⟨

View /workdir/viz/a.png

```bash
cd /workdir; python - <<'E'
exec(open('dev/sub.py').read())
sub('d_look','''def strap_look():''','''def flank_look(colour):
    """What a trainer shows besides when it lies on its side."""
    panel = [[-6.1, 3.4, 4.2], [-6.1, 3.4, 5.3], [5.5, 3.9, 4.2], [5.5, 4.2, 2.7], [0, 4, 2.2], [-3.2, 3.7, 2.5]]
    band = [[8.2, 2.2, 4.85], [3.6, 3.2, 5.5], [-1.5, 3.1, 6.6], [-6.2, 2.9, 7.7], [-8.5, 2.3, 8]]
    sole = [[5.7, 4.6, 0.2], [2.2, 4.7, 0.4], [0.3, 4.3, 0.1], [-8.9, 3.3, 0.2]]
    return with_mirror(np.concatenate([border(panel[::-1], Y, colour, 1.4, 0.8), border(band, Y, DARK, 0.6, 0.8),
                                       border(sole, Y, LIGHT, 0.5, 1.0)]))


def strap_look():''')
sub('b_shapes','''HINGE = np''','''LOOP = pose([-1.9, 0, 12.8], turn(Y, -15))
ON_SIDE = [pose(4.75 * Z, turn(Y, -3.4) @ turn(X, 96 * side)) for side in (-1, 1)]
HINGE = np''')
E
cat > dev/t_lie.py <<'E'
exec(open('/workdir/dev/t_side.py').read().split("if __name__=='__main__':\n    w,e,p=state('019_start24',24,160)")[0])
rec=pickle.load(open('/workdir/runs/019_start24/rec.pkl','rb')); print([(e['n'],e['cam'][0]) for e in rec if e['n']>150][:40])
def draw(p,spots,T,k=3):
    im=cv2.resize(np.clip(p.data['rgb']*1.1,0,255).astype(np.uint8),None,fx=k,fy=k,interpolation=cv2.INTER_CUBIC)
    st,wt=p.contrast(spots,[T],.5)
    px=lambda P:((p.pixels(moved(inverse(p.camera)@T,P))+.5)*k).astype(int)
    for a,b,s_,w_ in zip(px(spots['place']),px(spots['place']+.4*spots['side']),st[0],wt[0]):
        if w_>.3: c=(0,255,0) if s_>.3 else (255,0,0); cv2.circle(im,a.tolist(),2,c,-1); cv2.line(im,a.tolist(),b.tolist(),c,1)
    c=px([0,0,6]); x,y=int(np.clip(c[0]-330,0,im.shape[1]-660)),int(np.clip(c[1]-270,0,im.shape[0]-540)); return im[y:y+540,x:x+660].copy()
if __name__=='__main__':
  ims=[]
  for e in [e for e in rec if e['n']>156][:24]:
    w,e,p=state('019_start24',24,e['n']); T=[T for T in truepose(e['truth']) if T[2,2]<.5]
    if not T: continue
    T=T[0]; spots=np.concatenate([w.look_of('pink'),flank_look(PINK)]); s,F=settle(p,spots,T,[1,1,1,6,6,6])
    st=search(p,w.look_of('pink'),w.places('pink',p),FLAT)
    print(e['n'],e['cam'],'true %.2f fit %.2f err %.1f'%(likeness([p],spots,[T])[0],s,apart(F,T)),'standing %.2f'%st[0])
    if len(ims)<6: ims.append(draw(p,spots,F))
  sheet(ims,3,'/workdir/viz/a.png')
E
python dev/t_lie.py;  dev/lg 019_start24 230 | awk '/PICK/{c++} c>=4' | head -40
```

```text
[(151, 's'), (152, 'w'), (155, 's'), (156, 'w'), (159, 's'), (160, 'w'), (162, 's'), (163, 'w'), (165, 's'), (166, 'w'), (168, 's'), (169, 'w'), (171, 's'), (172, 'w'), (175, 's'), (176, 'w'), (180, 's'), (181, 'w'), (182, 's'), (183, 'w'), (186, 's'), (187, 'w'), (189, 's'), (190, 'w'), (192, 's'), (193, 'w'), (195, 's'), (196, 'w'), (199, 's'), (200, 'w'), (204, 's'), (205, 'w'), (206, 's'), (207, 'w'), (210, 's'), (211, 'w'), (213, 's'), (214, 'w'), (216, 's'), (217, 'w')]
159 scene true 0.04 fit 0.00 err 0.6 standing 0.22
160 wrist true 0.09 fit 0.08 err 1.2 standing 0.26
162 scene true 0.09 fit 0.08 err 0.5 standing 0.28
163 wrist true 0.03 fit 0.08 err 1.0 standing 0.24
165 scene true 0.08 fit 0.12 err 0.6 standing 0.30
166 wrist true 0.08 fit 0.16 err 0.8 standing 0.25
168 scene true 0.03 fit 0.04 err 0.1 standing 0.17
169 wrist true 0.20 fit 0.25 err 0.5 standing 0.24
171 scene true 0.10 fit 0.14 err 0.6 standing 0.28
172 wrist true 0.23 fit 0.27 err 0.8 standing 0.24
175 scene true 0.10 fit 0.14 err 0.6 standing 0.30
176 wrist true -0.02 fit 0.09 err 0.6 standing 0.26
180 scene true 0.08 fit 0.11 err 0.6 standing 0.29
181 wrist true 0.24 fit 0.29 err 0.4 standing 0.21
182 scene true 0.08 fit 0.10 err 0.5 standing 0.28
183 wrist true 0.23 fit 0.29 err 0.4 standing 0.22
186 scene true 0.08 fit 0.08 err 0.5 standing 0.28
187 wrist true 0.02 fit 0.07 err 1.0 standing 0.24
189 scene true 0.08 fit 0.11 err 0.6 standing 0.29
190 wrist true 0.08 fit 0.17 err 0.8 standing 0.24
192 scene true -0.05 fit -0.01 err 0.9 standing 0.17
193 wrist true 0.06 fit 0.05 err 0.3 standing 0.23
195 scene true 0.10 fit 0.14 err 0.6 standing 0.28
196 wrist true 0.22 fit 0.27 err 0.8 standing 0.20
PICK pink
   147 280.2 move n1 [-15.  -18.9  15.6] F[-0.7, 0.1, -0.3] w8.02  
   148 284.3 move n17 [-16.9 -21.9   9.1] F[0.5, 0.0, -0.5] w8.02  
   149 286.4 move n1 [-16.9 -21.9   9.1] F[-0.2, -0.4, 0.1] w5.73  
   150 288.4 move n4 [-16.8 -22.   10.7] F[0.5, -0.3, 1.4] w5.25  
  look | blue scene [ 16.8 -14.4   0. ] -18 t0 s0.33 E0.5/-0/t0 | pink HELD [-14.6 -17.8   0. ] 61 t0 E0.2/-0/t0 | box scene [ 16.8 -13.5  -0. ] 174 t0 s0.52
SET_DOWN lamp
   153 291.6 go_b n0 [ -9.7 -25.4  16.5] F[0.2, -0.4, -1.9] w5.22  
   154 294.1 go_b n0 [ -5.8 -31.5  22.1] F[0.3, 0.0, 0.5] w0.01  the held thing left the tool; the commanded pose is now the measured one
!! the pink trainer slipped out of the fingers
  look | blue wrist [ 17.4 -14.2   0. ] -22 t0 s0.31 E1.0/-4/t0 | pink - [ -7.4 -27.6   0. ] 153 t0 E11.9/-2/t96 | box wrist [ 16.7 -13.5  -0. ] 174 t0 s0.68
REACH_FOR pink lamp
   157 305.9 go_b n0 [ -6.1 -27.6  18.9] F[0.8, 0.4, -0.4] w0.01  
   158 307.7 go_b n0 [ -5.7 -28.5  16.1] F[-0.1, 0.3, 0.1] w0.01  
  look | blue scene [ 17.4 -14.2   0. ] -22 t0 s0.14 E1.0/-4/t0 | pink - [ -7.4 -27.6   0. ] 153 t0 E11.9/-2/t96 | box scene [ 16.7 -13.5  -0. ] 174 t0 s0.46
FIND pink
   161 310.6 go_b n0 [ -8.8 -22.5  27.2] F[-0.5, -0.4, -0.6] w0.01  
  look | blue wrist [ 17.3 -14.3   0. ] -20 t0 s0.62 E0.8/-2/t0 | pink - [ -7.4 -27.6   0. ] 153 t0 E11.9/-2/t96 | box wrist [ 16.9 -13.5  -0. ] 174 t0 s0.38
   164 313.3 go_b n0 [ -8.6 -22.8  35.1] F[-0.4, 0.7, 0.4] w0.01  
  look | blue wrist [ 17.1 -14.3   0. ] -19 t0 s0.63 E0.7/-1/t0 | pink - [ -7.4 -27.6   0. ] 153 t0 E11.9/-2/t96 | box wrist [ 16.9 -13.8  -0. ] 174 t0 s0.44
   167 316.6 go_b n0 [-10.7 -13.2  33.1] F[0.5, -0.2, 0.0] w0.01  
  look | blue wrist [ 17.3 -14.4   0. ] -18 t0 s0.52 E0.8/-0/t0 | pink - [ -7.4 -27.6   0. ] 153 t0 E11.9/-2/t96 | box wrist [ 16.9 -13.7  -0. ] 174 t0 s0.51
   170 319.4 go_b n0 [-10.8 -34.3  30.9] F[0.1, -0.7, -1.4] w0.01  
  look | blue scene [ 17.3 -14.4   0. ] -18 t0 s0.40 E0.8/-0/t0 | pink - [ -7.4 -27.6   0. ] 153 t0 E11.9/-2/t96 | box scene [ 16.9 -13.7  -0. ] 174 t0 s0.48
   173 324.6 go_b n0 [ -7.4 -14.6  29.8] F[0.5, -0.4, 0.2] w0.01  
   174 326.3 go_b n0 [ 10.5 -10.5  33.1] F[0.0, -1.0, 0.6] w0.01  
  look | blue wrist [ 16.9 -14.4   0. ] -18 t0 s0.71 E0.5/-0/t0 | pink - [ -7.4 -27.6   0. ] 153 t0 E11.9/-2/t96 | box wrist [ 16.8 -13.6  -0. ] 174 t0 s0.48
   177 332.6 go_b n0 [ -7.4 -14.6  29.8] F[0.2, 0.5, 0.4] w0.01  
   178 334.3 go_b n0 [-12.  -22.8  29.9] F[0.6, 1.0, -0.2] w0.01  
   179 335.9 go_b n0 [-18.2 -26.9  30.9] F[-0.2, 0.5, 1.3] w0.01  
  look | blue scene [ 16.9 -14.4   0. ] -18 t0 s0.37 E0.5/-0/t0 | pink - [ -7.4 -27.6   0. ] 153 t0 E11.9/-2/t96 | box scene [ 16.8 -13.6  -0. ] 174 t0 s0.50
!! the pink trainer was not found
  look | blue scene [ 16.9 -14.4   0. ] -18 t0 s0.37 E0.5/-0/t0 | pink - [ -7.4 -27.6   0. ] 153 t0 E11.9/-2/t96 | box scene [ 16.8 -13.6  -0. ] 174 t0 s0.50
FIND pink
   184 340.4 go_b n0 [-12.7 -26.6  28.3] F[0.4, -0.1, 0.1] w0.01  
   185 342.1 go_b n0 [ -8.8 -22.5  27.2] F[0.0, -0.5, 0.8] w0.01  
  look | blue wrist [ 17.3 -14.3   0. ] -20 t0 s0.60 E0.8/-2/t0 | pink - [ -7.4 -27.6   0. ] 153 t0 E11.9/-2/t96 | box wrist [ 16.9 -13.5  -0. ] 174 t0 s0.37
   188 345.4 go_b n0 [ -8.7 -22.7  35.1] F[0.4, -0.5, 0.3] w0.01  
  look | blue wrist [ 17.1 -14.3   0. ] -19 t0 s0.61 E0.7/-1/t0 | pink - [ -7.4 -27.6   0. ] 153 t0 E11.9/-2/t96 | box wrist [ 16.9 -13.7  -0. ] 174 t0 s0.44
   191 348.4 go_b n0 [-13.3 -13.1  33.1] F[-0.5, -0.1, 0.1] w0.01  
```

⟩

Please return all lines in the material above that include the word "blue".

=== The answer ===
  look | blue scene [ 16.8 -14.4   0. ] -18 t0 s0.33 E0.5/-0/t0 | pink HELD [-14.6 -17.8   0. ] 61 t0 E0.2/-0/t0 | box scene [ 16.8 -13.5  -0. ] 174 t0 s0.52
  look | blue wrist [ 17.4 -14.2   0. ] -22 t0 s0.31 E1.0/-4/t0 | pink - [ -7.4 -27.6   0. ] 153 t0 E11.9/-2/t96 | box wrist [ 16.7 -13.5  -0. ] 174 t0 s0.68
  look | blue scene [ 17.4 -14.2   0. ] -22 t0 s0.14 E1.0/-4/t0 | pink - [ -7.4 -27.6   0. ] 153 t0 E11.9/-2/t96 | box scene [ 16.7 -13.5  -0. ] 174 t0 s0.46
  look | blue wrist [ 17.3 -14.3   0. ] -20 t0 s0.62 E0.8/-2/t0 | pink - [ -7.4 -27.6   0. ] 153 t0 E11.9/-2/t96 | box wrist [ 16.9 -13.5  -0. ] 174 t0 s0.38
  look | blue wrist [ 17.1 -14.3   0. ] -19 t0 s0.63 E0.7/-1/t0 | pink - [ -7.4 -27.6   0. ] 153 t0 E11.9/-2/t96 | box wrist [ 16.9 -13.8  -0. ] 174 t0 s0.44
  look | blue wrist [ 17.3 -14.4   0. ] -18 t0 s0.52 E0.8/-0/t0 | pink - [ -7.4 -27.6   0. ] 153 t0 E11.9/-2/t96 | box wrist [ 16.9 -13.7  -0. ] 174 t0 s0.51
  look | blue scene [ 17.3 -14.4   0. ] -18 t0 s0.40 E0.8/-0/t0 | pink - [ -7.4 -27.6   0. ] 153 t0 E11.9/-2/t96 | box scene [ 16.9 -13.7  -0. ] 174 t0 s0.48
  look | blue wrist [ 16.9 -14.4   0. ] -18 t0 s0.71 E0.5/-0/t0 | pink - [ -7.4 -27.6   0. ] 153 t0 E11.9/-2/t96 | box wrist [ 16.8 -13.6  -0. ] 174 t0 s0.48
  look | blue scene [ 16.9 -14.4   0. ] -18 t0 s0.37 E0.5/-0/t0 | pink - [ -7.4 -27.6   0. ] 153 t0 E11.9/-2/t96 | box scene [ 16.8 -13.6  -0. ] 174 t0 s0.50
  look | blue scene [ 16.9 -14.4   0. ] -18 t0 s0.37 E0.5/-0/t0 | pink - [ -7.4 -27.6   0. ] 153 t0 E11.9/-2/t96 | box scene [ 16.8 -13.6  -0. ] 174 t0 s0.50
  look | blue wrist [ 17.3 -14.3   0. ] -20 t0 s0.60 E0.8/-2/t0 | pink - [ -7.4 -27.6   0. ] 153 t0 E11.9/-2/t96 | box wrist [ 16.9 -13.5  -0. ] 174 t0 s0.37
  look | blue wrist [ 17.1 -14.3   0. ] -19 t0 s0.61 E0.7/-1/t0 | pink - [ -7.4 -27.6   0. ] 153 t0 E11.9/-2/t96 | box wrist [ 16.9 -13.7  -0. ] 174 t0 s0.44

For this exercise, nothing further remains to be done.